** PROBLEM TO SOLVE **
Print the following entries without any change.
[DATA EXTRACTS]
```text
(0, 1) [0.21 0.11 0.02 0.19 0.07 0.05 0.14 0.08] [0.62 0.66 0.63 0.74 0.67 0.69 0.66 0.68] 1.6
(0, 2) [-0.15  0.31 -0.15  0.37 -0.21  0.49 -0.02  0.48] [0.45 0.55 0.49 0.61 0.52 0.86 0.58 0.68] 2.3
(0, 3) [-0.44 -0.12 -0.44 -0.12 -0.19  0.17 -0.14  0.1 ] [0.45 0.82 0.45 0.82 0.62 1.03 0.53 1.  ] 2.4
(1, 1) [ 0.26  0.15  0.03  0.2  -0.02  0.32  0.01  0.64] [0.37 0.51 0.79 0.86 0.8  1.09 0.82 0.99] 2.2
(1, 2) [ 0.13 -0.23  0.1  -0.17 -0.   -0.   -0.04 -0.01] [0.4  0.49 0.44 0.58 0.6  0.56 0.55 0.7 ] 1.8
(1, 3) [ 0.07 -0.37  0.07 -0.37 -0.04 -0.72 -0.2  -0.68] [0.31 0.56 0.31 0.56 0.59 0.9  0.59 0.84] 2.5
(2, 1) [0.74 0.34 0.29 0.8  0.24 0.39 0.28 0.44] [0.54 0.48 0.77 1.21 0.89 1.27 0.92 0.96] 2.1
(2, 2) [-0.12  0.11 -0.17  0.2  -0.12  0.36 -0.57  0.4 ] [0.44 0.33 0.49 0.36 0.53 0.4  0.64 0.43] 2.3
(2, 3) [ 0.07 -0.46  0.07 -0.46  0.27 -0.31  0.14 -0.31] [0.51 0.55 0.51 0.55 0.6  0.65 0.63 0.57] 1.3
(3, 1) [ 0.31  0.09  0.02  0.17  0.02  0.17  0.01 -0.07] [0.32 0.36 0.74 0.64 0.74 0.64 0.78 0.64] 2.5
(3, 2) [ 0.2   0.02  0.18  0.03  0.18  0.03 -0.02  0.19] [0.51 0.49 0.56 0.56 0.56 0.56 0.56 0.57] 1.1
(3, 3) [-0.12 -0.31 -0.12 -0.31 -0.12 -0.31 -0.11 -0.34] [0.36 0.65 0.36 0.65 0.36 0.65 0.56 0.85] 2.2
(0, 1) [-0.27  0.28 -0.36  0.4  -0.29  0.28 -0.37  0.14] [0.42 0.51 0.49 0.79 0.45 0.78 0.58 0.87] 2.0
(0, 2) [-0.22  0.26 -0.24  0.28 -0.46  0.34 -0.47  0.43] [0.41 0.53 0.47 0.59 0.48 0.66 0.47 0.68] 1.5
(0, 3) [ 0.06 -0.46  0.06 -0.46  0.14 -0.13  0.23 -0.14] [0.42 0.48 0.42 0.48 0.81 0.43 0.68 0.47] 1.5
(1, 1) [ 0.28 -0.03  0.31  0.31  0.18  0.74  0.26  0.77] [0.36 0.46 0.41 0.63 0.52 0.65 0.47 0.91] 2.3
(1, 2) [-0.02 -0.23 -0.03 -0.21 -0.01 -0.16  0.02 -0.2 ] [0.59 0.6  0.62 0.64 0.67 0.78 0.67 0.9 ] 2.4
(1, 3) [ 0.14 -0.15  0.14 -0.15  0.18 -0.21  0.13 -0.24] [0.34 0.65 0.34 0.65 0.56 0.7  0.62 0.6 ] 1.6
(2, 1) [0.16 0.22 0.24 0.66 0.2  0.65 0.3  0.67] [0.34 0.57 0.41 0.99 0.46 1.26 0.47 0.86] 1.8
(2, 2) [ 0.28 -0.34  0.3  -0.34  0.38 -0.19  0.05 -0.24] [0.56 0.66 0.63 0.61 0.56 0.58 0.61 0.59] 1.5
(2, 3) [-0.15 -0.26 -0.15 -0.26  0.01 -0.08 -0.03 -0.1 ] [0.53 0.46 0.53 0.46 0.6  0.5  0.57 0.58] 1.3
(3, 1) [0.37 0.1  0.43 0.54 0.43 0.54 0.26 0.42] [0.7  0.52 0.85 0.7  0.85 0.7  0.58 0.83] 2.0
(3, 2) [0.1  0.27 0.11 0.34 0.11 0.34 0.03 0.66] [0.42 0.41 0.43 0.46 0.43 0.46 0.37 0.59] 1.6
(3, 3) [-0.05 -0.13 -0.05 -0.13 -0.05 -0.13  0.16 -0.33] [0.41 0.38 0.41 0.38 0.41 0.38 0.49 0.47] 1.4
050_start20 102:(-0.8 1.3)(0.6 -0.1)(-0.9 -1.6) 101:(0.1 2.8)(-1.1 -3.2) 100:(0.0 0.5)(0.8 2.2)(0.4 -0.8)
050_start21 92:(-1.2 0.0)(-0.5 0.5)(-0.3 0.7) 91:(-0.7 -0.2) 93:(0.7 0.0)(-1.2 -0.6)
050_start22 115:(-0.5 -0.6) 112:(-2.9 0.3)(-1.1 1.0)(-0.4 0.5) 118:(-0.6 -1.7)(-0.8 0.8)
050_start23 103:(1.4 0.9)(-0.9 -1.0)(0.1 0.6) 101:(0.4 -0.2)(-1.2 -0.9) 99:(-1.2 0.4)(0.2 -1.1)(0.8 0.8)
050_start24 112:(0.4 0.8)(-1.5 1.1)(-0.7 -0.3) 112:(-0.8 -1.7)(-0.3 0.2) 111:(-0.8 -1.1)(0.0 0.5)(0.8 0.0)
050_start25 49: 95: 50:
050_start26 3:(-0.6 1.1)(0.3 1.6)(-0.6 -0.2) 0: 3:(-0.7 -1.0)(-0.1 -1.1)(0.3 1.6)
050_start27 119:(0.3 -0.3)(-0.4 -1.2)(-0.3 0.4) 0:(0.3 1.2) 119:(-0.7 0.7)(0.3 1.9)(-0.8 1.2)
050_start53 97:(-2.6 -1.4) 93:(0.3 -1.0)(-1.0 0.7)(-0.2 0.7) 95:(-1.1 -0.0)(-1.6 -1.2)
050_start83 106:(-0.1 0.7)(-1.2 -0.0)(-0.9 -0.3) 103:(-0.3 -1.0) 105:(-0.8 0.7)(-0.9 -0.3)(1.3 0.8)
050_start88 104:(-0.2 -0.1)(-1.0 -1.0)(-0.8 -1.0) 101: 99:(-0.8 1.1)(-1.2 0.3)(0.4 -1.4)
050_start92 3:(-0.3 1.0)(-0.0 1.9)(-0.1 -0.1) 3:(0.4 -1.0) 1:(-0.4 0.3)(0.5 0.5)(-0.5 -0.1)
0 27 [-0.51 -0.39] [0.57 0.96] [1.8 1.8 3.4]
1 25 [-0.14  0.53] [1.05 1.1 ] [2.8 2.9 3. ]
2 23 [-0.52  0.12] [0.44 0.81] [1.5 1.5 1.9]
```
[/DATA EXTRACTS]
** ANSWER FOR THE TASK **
```text
(0, 1) [0.21 0.11 0.02 0.19 0.07 0.05 0.14 0.08] [0.62 0.66 0.63 0.74 0.67 0.69 0.66 0.68] 1.6
(0, 2) [-0.15  0.31 -0.15  0.37 -0.21  0.49 -0.02  0.48] [0.45 0.55 0.49 0.61 0.52 0.86 0.58 0.68] 2.3
(0, 3) [-0.44 -0.12 -0.44 -0.12 -0.19  0.17 -0.14  0.1 ] [0.45 0.82 0.45 0.82 0.62 1.03 0.53 1.  ] 2.4
(1, 1) [ 0.26  0.15  0.03  0.2  -0.02  0.32  0.01  0.64] [0.37 0.51 0.79 0.86 0.8  1.09 0.82 0.99] 2.2
(1, 2) [ 0.13 -0.23  0.1  -0.17 -0.   -0.   -0.04 -0.01] [0.4  0.49 0.44 0.58 0.6  0.56 0.55 0.7 ] 1.8
(1, 3) [ 0.07 -0.37  0.07 -0.37 -0.04 -0.72 -0.2  -0.68] [0.31 0.56 0.31 0.56 0.59 0.9  0.59 0.84] 2.5
(2, 1) [0.74 0.34 0.29 0.8  0.24 0.39 0.28 0.44] [0.54 0.48 0.77 1.21 0.89 1.27 0.92 0.96] 2.1
(2, 2) [-0.12  0.11 -0.17  0.2  -0.12  0.36 -0.57  0.4 ] [0.44 0.33 0.49 0.36 0.53 0.4  0.64 0.43] 2.3
(2, 3) [ 0.07 -0.46  0.07 -0.46  0.27 -0.31  0.14 -0.31] [0.51 0.55 0.51 0.55 0.6  0.65 0.63 0.57] 1.3
(3, 1) [ 0.31  0.09  0.02  0.17  0.02  0.17  0.01 -0.07] [0.32 0.36 0.74 0.64 0.74 0.64 0.78 0.64] 2.5
(3, 2) [ 0.2   0.02  0.18  0.03  0.18  0.03 -0.02  0.19] [0.51 0.49 0.56 0.56 0.56 0.56 0.56 0.57] 1.1
(3, 3) [-0.12 -0.31 -0.12 -0.31 -0.12 -0.31 -0.11 -0.34] [0.36 0.65 0.36 0.65 0.36 0.65 0.56 0.85] 2.2
(0, 1) [-0.27  0.28 -0.36  0.4  -0.29  0.28 -0.37  0.14] [0.42 0.51 0.49 0.79 0.45 0.78 0.58 0.87] 2.0
(0, 2) [-0.22  0.26 -0.24  0.28 -0.46  0.34 -0.47  0.43] [0.41 0.53 0.47 0.59 0.48 0.66 0.47 0.68] 1.5
(0, 3) [ 0.06 -0.46  0.06 -0.46  0.14 -0.13  0.23 -0.14] [0.42 0.48 0.42 0.48 0.81 0.43 0.68 0.47] 1.5
(1, 1) [ 0.28 -0.03  0.31  0.31  0.18  0.74  0.26  0.77] [0.36 0.46 0.41 0.63 0.52 0.65 0.47 0.91] 2.3
(1, 2) [-0.02 -0.23 -0.03 -0.21 -0.01 -0.16  0.02 -0.2 ] [0.59 0.6  0.62 0.64 0.67 0.78 0.67 0.9 ] 2.4
(1, 3) [ 0.14 -0.15  0.14 -0.15  0.18 -0.21  0.13 -0.24] [0.34 0.65 0.34 0.65 0.56 0.7  0.62 0.6 ] 1.6
(2, 1) [0.16 0.22 0.24 0.66 0.2  0.65 0.3  0.67] [0.34 0.57 0.41 0.99 0.46 1.26 0.47 0.86] 1.8
(2, 2) [ 0.28 -0.34  0.3  -0.34  0.38 -0.19  0.05 -0.24] [0.56 0.66 0.63 0.61 0.56 0.58 0.61 0.59] 1.5
(2, 3) [-0.15 -0.26 -0.15 -0.26  0.01 -0.08 -0.03 -0.1 ] [0.53 0.46 0.53 0.46 0.6  0.5  0.57 0.58] 1.3
(3, 1) [0.37 0.1  0.43 0.54 0.43 0.54 0.26 0.42] [0.7  0.52 0.85 0.7  0.85 0.7  0.58 0.83] 2.0
(3, 2) [0.1  0.27 0.11 0.34 0.11 0.34 0.03 0.66] [0.42 0.41 0.43 0.46 0.43 0.46 0.37 0.59] 1.6
(3, 3) [-0.05 -0.13 -0.05 -0.13 -0.05 -0.13  0.16 -0.33] [0.41 0.38 0.41 0.38 0.41 0.38 0.49 0.47] 1.4
050_start20 102:(-0.8 1.3)(0.6 -0.1)(-0.9 -1.6) 101:(0.1 2.8)(-1.1 -3.2) 100:(0.0 0.5)(0.8 2.2)(0.4 -0.8)
050_start21 92:(-1.2 0.0)(-0.5 0.5)(-0.3 0.7) 91:(-0.7 -0.2) 93:(0.7 0.0)(-1.2 -0.6)
050_start22 115:(-0.5 -0.6) 112:(-2.9 0.3)(-1.1 1.0)(-0.4 0.5) 118:(-0.6 -1.7)(-0.8 0.8)
050_start23 103:(1.4 0.9)(-0.9 -1.0)(0.1 0.6) 101:(0.4 -0.2)(-1.2 -0.9) 99:(-1.2 0.4)(0.2 -1.1)(0.8 0.8)
050_start24 112:(0.4 0.8)(-1.5 1.1)(-0.7 -0.3) 112:(-0.8 -1.7)(-0.3 0.2) 111:(-0.8 -1.1)(0.0 0.5)(0.8 0.0)
050_start25 49: 95: 50:
050_start26 3:(-0.6 1.1)(0.3 1.6)(-0.6 -0.2) 0: 3:(-0.7 -1.0)(-0.1 -1.1)(0.3 1.6)
050_start27 119:(0.3 -0.3)(-0.4 -1.2)(-0.3 0.4) 0:(0.3 1.2) 119:(-0.7 0.7)(0.3 1.9)(-0.8 1.2)
050_start53 97:(-2.6 -1.4) 93:(0.3 -1.0)(-1.0 0.7)(-0.2 0.7) 95:(-1.1 -0.0)(-1.6 -1.2)
050_start83 106:(-0.1 0.7)(-1.2 -0.0)(-0.9 -0.3) 103:(-0.3 -1.0) 105:(-0.8 0.7)(-0.9 -0.3)(1.3 0.8)
050_start88 104:(-0.2 -0.1)(-1.0 -1.0)(-0.8 -1.0) 101: 99:(-0.8 1.1)(-1.2 0.3)(0.4 -1.4)
050_start92 3:(-0.3 1.0)(-0.0 1.9)(-0.1 -0.1) 3:(0.4 -1.0) 1:(-0.4 0.3)(0.5 0.5)(-0.5 -0.1)
0 27 [-0.51 -0.39] [0.57 0.96] [1.8 1.8 3.4]
1 25 [-0.14  0.53] [1.05 1.1 ] [2.8 2.9 3. ]
2 23 [-0.52  0.12] [0.44 0.81] [1.5 1.5 1.9]
```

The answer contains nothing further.